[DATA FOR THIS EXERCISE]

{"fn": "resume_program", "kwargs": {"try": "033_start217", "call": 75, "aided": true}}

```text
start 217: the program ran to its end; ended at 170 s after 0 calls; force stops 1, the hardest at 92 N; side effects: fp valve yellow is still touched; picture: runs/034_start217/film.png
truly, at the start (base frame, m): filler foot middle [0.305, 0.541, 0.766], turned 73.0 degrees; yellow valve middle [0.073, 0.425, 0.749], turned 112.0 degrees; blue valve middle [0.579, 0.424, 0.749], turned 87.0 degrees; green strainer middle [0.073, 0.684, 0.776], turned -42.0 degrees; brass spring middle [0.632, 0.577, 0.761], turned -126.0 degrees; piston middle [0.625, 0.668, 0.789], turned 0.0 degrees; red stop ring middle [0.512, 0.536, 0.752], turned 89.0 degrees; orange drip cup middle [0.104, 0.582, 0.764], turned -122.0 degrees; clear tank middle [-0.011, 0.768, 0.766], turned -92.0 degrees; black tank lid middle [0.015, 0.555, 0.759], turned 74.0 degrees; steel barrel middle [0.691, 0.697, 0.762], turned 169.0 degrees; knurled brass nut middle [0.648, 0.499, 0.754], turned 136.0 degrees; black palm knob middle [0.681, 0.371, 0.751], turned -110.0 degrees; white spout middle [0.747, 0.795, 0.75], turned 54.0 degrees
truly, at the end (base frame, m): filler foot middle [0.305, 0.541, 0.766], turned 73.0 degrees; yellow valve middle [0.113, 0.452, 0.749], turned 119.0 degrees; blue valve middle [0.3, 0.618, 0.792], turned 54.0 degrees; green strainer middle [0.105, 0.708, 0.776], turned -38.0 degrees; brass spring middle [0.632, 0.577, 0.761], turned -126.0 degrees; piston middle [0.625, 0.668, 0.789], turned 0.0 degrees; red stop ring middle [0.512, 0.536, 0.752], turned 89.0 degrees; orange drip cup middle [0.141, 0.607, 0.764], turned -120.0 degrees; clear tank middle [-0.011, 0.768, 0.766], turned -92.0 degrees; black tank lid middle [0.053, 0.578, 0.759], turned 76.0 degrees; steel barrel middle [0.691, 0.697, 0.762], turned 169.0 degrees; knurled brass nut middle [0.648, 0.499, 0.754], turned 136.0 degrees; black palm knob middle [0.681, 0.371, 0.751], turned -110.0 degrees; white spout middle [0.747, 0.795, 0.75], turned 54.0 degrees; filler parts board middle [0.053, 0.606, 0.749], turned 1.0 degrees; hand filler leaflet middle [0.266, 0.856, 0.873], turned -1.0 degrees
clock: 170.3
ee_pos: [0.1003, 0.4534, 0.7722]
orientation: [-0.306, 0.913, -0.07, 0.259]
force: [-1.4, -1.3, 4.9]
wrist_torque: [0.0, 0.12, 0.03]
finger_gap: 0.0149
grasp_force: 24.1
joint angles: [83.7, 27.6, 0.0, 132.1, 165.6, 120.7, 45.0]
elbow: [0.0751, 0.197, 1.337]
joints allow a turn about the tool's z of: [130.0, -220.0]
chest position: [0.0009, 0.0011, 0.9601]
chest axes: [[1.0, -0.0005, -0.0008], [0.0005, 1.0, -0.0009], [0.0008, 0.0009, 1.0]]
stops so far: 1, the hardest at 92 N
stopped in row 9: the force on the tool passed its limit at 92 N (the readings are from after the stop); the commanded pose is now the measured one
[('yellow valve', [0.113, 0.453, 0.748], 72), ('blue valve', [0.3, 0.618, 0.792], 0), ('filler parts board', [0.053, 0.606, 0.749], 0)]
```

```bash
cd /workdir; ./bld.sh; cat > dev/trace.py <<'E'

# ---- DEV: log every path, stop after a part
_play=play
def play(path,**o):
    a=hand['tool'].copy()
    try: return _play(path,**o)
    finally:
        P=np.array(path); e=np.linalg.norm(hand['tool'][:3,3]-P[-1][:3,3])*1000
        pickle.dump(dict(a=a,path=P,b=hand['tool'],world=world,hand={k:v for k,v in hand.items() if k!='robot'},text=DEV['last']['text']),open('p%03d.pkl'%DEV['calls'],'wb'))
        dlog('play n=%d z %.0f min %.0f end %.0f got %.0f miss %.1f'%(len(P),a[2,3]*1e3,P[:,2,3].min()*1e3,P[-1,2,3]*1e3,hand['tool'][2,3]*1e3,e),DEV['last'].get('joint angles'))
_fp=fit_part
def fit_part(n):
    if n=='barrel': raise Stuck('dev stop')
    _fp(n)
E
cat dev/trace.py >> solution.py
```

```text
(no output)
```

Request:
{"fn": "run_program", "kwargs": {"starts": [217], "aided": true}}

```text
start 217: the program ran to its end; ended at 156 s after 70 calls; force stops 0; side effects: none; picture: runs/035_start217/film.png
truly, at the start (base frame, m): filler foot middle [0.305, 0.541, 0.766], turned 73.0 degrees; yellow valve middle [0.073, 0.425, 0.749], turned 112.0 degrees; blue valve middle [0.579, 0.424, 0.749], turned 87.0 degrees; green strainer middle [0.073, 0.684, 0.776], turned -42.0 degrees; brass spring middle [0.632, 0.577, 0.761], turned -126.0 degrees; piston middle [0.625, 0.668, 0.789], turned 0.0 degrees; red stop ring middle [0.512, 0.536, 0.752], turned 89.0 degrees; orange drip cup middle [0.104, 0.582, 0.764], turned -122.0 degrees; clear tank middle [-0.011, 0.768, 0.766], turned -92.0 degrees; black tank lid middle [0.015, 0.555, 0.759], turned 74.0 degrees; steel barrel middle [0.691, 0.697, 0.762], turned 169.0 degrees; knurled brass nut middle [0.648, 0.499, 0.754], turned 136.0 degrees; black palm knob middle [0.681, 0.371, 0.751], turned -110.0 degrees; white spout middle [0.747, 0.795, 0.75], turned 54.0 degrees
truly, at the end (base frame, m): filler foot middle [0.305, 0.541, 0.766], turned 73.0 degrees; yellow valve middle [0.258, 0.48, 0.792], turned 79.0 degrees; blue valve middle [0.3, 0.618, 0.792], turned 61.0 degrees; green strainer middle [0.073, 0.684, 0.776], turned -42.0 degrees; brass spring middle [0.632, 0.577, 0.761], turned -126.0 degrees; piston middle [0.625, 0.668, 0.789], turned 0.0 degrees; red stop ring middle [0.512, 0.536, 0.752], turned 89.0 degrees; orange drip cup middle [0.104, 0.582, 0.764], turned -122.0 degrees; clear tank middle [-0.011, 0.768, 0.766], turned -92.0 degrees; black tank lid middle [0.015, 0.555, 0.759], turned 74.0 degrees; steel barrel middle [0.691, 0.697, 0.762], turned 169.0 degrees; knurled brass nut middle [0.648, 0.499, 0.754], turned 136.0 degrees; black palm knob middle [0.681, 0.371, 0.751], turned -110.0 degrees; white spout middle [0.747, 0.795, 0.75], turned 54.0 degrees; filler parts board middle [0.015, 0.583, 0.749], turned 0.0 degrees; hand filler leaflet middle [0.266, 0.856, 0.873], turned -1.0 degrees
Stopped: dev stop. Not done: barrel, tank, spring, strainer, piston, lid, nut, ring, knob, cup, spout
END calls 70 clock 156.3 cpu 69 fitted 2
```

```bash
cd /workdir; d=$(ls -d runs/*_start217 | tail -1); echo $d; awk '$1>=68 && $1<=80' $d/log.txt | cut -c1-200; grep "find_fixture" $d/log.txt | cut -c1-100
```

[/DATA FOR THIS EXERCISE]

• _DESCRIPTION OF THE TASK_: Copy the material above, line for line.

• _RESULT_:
{"fn": "resume_program", "kwargs": {"try": "033_start217", "call": 75, "aided": true}}

```text
start 217: the program ran to its end; ended at 170 s after 0 calls; force stops 1, the hardest at 92 N; side effects: fp valve yellow is still touched; picture: runs/034_start217/film.png
truly, at the start (base frame, m): filler foot middle [0.305, 0.541, 0.766], turned 73.0 degrees; yellow valve middle [0.073, 0.425, 0.749], turned 112.0 degrees; blue valve middle [0.579, 0.424, 0.749], turned 87.0 degrees; green strainer middle [0.073, 0.684, 0.776], turned -42.0 degrees; brass spring middle [0.632, 0.577, 0.761], turned -126.0 degrees; piston middle [0.625, 0.668, 0.789], turned 0.0 degrees; red stop ring middle [0.512, 0.536, 0.752], turned 89.0 degrees; orange drip cup middle [0.104, 0.582, 0.764], turned -122.0 degrees; clear tank middle [-0.011, 0.768, 0.766], turned -92.0 degrees; black tank lid middle [0.015, 0.555, 0.759], turned 74.0 degrees; steel barrel middle [0.691, 0.697, 0.762], turned 169.0 degrees; knurled brass nut middle [0.648, 0.499, 0.754], turned 136.0 degrees; black palm knob middle [0.681, 0.371, 0.751], turned -110.0 degrees; white spout middle [0.747, 0.795, 0.75], turned 54.0 degrees
truly, at the end (base frame, m): filler foot middle [0.305, 0.541, 0.766], turned 73.0 degrees; yellow valve middle [0.113, 0.452, 0.749], turned 119.0 degrees; blue valve middle [0.3, 0.618, 0.792], turned 54.0 degrees; green strainer middle [0.105, 0.708, 0.776], turned -38.0 degrees; brass spring middle [0.632, 0.577, 0.761], turned -126.0 degrees; piston middle [0.625, 0.668, 0.789], turned 0.0 degrees; red stop ring middle [0.512, 0.536, 0.752], turned 89.0 degrees; orange drip cup middle [0.141, 0.607, 0.764], turned -120.0 degrees; clear tank middle [-0.011, 0.768, 0.766], turned -92.0 degrees; black tank lid middle [0.053, 0.578, 0.759], turned 76.0 degrees; steel barrel middle [0.691, 0.697, 0.762], turned 169.0 degrees; knurled brass nut middle [0.648, 0.499, 0.754], turned 136.0 degrees; black palm knob middle [0.681, 0.371, 0.751], turned -110.0 degrees; white spout middle [0.747, 0.795, 0.75], turned 54.0 degrees; filler parts board middle [0.053, 0.606, 0.749], turned 1.0 degrees; hand filler leaflet middle [0.266, 0.856, 0.873], turned -1.0 degrees
clock: 170.3
ee_pos: [0.1003, 0.4534, 0.7722]
orientation: [-0.306, 0.913, -0.07, 0.259]
force: [-1.4, -1.3, 4.9]
wrist_torque: [0.0, 0.12, 0.03]
finger_gap: 0.0149
grasp_force: 24.1
joint angles: [83.7, 27.6, 0.0, 132.1, 165.6, 120.7, 45.0]
elbow: [0.0751, 0.197, 1.337]
joints allow a turn about the tool's z of: [130.0, -220.0]
chest position: [0.0009, 0.0011, 0.9601]
chest axes: [[1.0, -0.0005, -0.0008], [0.0005, 1.0, -0.0009], [0.0008, 0.0009, 1.0]]
stops so far: 1, the hardest at 92 N
stopped in row 9: the force on the tool passed its limit at 92 N (the readings are from after the stop); the commanded pose is now the measured one
[('yellow valve', [0.113, 0.453, 0.748], 72), ('blue valve', [0.3, 0.618, 0.792], 0), ('filler parts board', [0.053, 0.606, 0.749], 0)]
```

```bash
cd /workdir; ./bld.sh; cat > dev/trace.py <<'E'

# ---- DEV: log every path, stop after a part
_play=play
def play(path,**o):
    a=hand['tool'].copy()
    try: return _play(path,**o)
    finally:
        P=np.array(path); e=np.linalg.norm(hand['tool'][:3,3]-P[-1][:3,3])*1000
        pickle.dump(dict(a=a,path=P,b=hand['tool'],world=world,hand={k:v for k,v in hand.items() if k!='robot'},text=DEV['last']['text']),open('p%03d.pkl'%DEV['calls'],'wb'))
        dlog('play n=%d z %.0f min %.0f end %.0f got %.0f miss %.1f'%(len(P),a[2,3]*1e3,P[:,2,3].min()*1e3,P[-1,2,3]*1e3,hand['tool'][2,3]*1e3,e),DEV['last'].get('joint angles'))
_fp=fit_part
def fit_part(n):
    if n=='barrel': raise Stuck('dev stop')
    _fp(n)
E
cat dev/trace.py >> solution.py
```

```text
(no output)
```

Request:
{"fn": "run_program", "kwargs": {"starts": [217], "aided": true}}

```text
start 217: the program ran to its end; ended at 156 s after 70 calls; force stops 0; side effects: none; picture: runs/035_start217/film.png
truly, at the start (base frame, m): filler foot middle [0.305, 0.541, 0.766], turned 73.0 degrees; yellow valve middle [0.073, 0.425, 0.749], turned 112.0 degrees; blue valve middle [0.579, 0.424, 0.749], turned 87.0 degrees; green strainer middle [0.073, 0.684, 0.776], turned -42.0 degrees; brass spring middle [0.632, 0.577, 0.761], turned -126.0 degrees; piston middle [0.625, 0.668, 0.789], turned 0.0 degrees; red stop ring middle [0.512, 0.536, 0.752], turned 89.0 degrees; orange drip cup middle [0.104, 0.582, 0.764], turned -122.0 degrees; clear tank middle [-0.011, 0.768, 0.766], turned -92.0 degrees; black tank lid middle [0.015, 0.555, 0.759], turned 74.0 degrees; steel barrel middle [0.691, 0.697, 0.762], turned 169.0 degrees; knurled brass nut middle [0.648, 0.499, 0.754], turned 136.0 degrees; black palm knob middle [0.681, 0.371, 0.751], turned -110.0 degrees; white spout middle [0.747, 0.795, 0.75], turned 54.0 degrees
truly, at the end (base frame, m): filler foot middle [0.305, 0.541, 0.766], turned 73.0 degrees; yellow valve middle [0.258, 0.48, 0.792], turned 79.0 degrees; blue valve middle [0.3, 0.618, 0.792], turned 61.0 degrees; green strainer middle [0.073, 0.684, 0.776], turned -42.0 degrees; brass spring middle [0.632, 0.577, 0.761], turned -126.0 degrees; piston middle [0.625, 0.668, 0.789], turned 0.0 degrees; red stop ring middle [0.512, 0.536, 0.752], turned 89.0 degrees; orange drip cup middle [0.104, 0.582, 0.764], turned -122.0 degrees; clear tank middle [-0.011, 0.768, 0.766], turned -92.0 degrees; black tank lid middle [0.015, 0.555, 0.759], turned 74.0 degrees; steel barrel middle [0.691, 0.697, 0.762], turned 169.0 degrees; knurled brass nut middle [0.648, 0.499, 0.754], turned 136.0 degrees; black palm knob middle [0.681, 0.371, 0.751], turned -110.0 degrees; white spout middle [0.747, 0.795, 0.75], turned 54.0 degrees; filler parts board middle [0.015, 0.583, 0.749], turned 0.0 degrees; hand filler leaflet middle [0.266, 0.856, 0.873], turned -1.0 degrees
Stopped: dev stop. Not done: barrel, tank, spring, strainer, piston, lid, nut, ring, knob, cup, spout
END calls 70 clock 156.3 cpu 69 fitted 2
```

```bash
cd /workdir; d=$(ls -d runs/*_start217 | tail -1); echo $d; awk '$1>=68 && $1<=80' $d/log.txt | cut -c1-200; grep "find_fixture" $d/log.txt | cut -c1-100
```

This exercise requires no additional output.